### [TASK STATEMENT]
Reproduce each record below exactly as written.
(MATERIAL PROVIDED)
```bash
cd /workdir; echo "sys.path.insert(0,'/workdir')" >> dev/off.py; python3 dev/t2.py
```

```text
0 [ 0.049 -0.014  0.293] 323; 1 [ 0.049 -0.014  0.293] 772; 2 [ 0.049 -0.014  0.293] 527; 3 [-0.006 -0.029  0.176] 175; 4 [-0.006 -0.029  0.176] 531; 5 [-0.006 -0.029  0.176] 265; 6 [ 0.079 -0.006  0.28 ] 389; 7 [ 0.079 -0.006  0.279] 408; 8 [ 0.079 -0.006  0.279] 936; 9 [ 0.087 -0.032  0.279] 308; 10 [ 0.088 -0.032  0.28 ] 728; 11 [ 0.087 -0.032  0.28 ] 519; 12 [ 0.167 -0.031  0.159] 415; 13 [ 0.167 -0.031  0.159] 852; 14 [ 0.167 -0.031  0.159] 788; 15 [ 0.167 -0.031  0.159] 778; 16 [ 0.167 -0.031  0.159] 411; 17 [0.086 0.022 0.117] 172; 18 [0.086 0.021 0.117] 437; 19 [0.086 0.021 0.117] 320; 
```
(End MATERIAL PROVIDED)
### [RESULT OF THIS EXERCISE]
```bash
cd /workdir; echo "sys.path.insert(0,'/workdir')" >> dev/off.py; python3 dev/t2.py
```

```text
0 [ 0.049 -0.014  0.293] 323; 1 [ 0.049 -0.014  0.293] 772; 2 [ 0.049 -0.014  0.293] 527; 3 [-0.006 -0.029  0.176] 175; 4 [-0.006 -0.029  0.176] 531; 5 [-0.006 -0.029  0.176] 265; 6 [ 0.079 -0.006  0.28 ] 389; 7 [ 0.079 -0.006  0.279] 408; 8 [ 0.079 -0.006  0.279] 936; 9 [ 0.087 -0.032  0.279] 308; 10 [ 0.088 -0.032  0.28 ] 728; 11 [ 0.087 -0.032  0.28 ] 519; 12 [ 0.167 -0.031  0.159] 415; 13 [ 0.167 -0.031  0.159] 852; 14 [ 0.167 -0.031  0.159] 788; 15 [ 0.167 -0.031  0.159] 778; 16 [ 0.167 -0.031  0.159] 411; 17 [0.086 0.022 0.117] 172; 18 [0.086 0.021 0.117] 437; 19 [0.086 0.021 0.117] 320; 
```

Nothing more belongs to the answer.